Captain Awesome Dad, Tucker Bradford, had this to say on Medium: “We live on a 43' sailboat, and boy let me tell ya, you’ve hit the nail on the head. You figure ways around these things, and being constrained makes you very concious about your consumption, which I think does make us happier, but there is the ‘boinking’ thing and the fart thing. Lucky for me, my oldest proclaimed with obvious pride “Dads farts smell great!” the other day, so I guess that answers that question. Also, you can presoak your beans.”
On my blog, Joules said: “Married and childfree, living in a 500 sq ft house and…While it’s not “tiny” and will never be on the cover of a magazine, I can honestly say that it’s great not having a massive space to clean up. We have a large yard where the majority of actual living occurs though. The closest thing we have to a dining table is outside, there’s an outdoor couch and a covered patio. Inside is only used for bad weather, sleeping, and things that involve electronics.”
Diana Roberta, who obviously has the patience of a saint, said on Medium: “I lived in a 235 square foot apartment in San Francisco with a friend for two years.

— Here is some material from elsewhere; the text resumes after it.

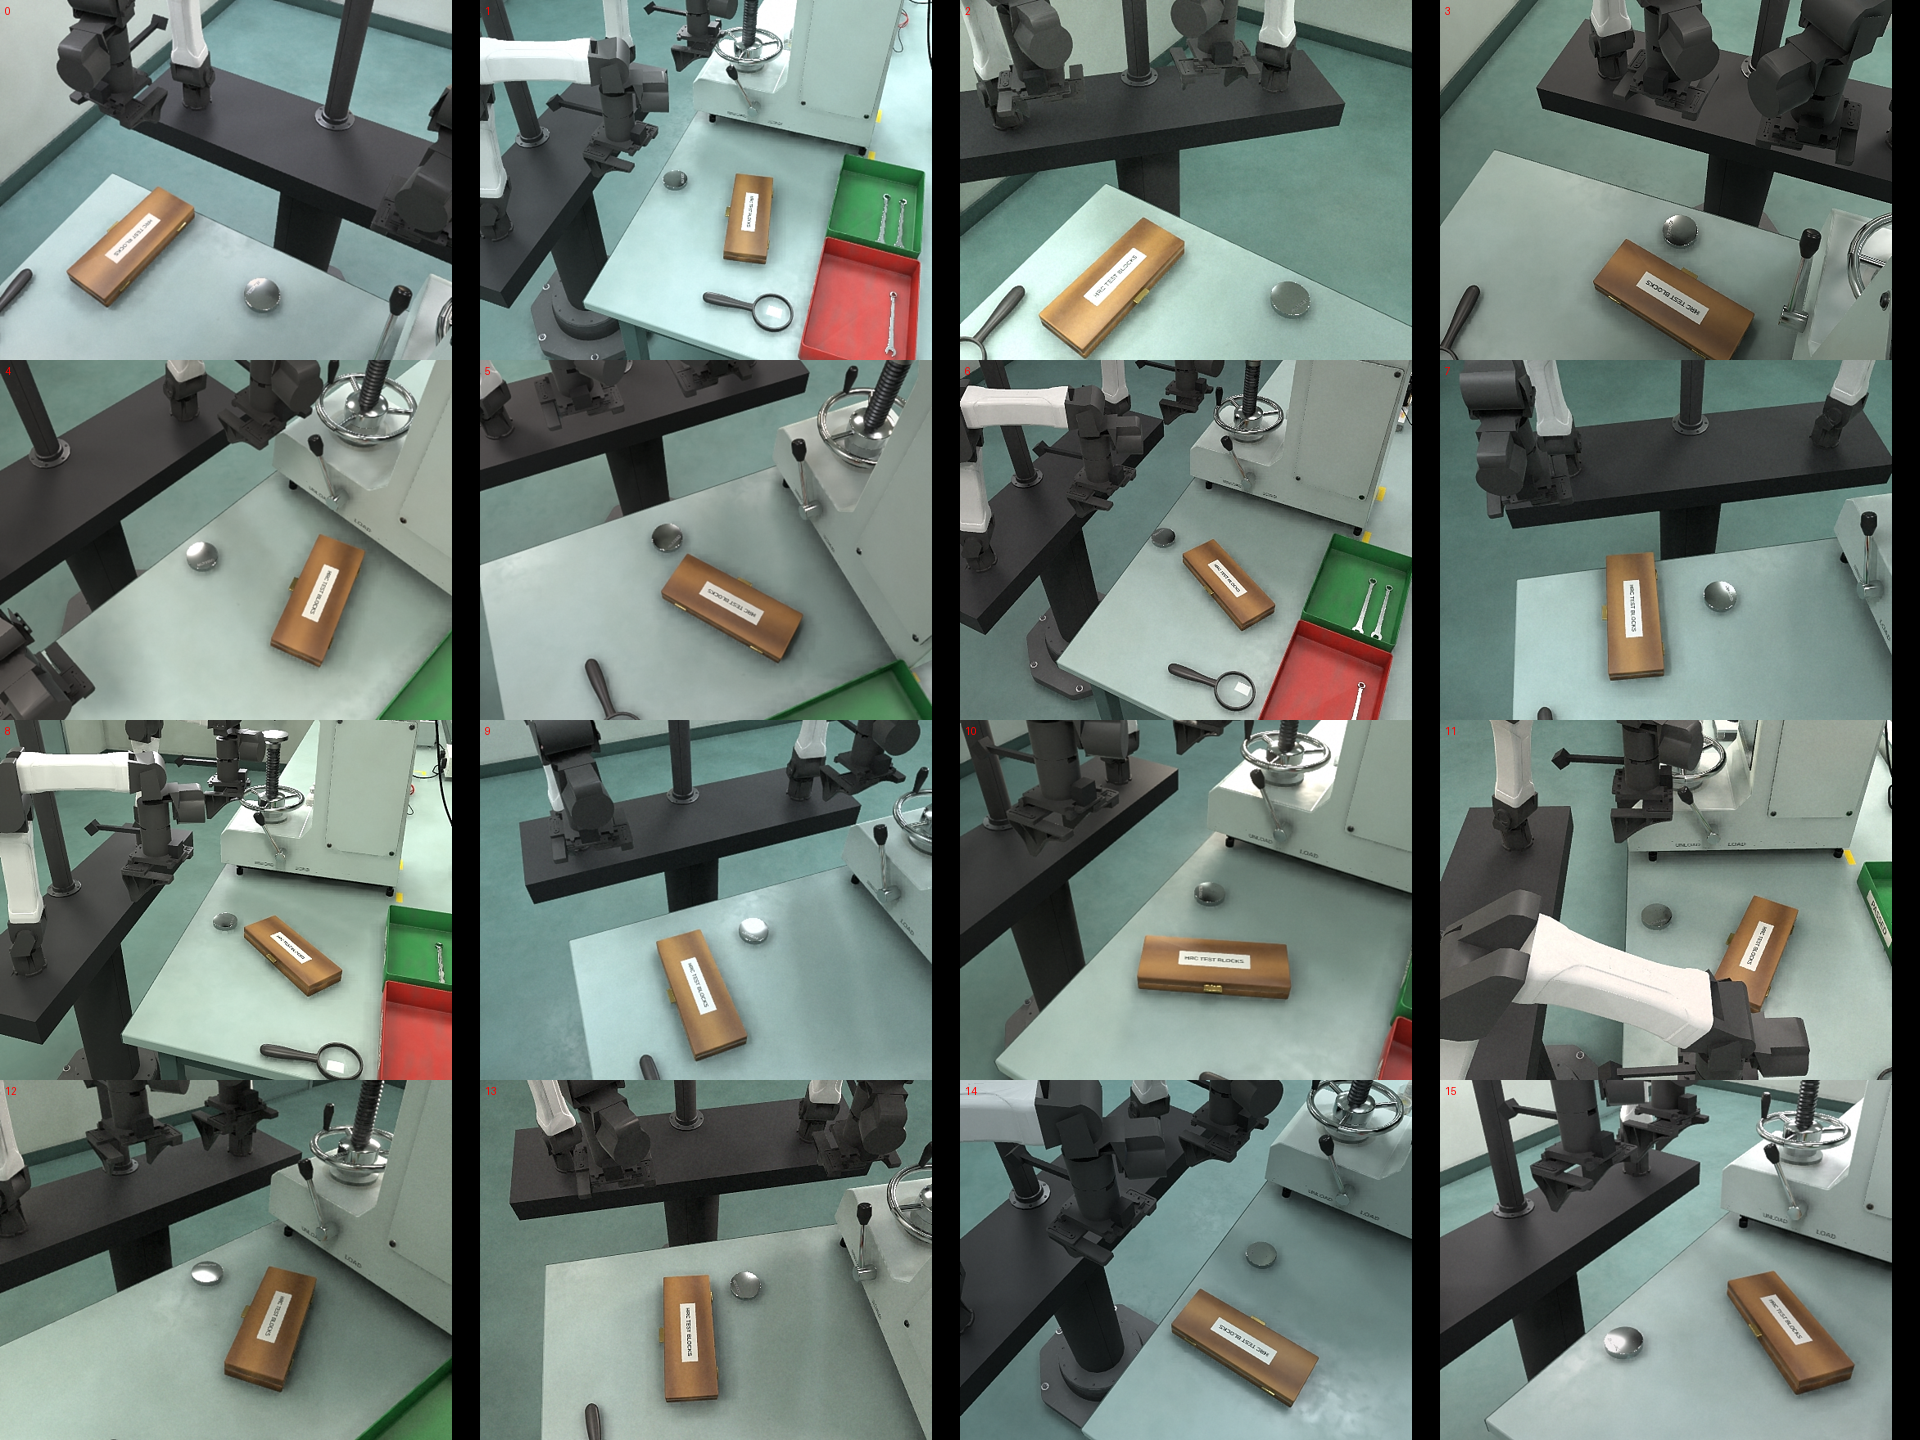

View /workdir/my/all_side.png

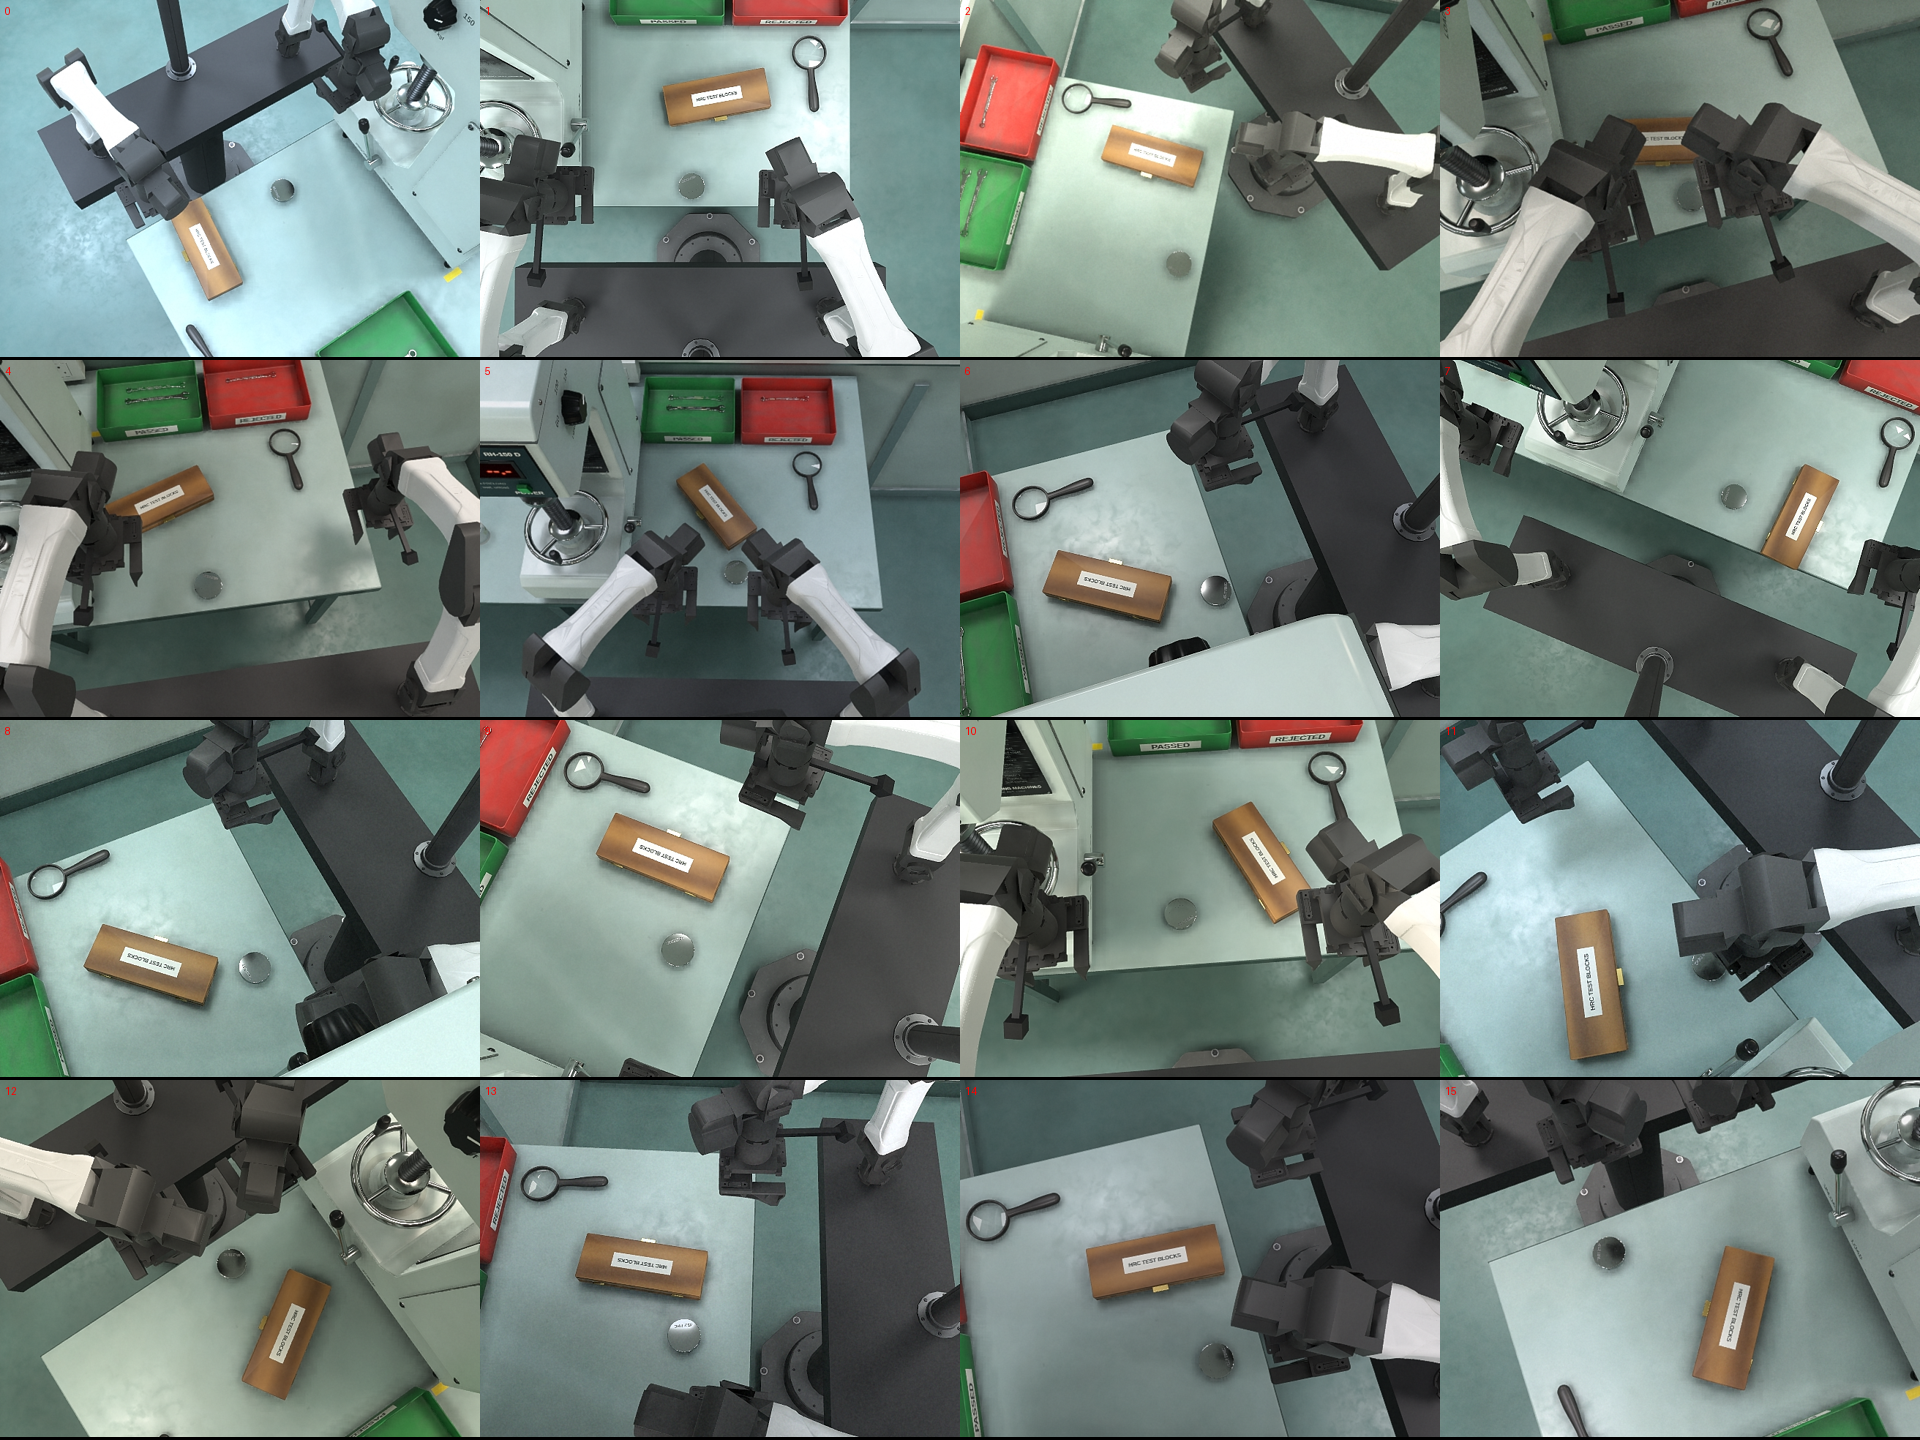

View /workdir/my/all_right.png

Two years. Two Adult Women. 235 square feet. It was not sunshine and roses. There was one shared bed (built into the apartment) 2 1/2 feet from the foot of the bed was the stove, sink, and mini fridge. Every wall was a cabinet. There was no space for a couch or table. The bed was both. Nope. Just Nope. Never again.”
Melanie Sorrentino, a former tiny house owner, said on Medium: “First we saved a ton of money, then we bought land in another state and after we moved we had a shed company build the shell of a tiny house for us. After a year of living in a 150 sq ft house we sold land and the tiny house….It dawned on me I needed to make a “real talk” video and have since made a video explaining why we sold our tiny house and land in order to pay rent again. Looking back I wish I would have put that money in an IRA or used it as a down payment for a real house.” https://www.youtube.com/watch?v=Zio9e8Z-2co
Kate-Lyn Teresa, who moved from her tiny house into a 40' trailer, had this to say on Medium: “As someone who lived in a home that was under 220 sqft, I can honestly say, all of these points are super valid. I was living with my husband and three dogs, and it was fun… most of the time….”
*This post was written in one of my 14 bedrooms on one of my 26 Macbooks.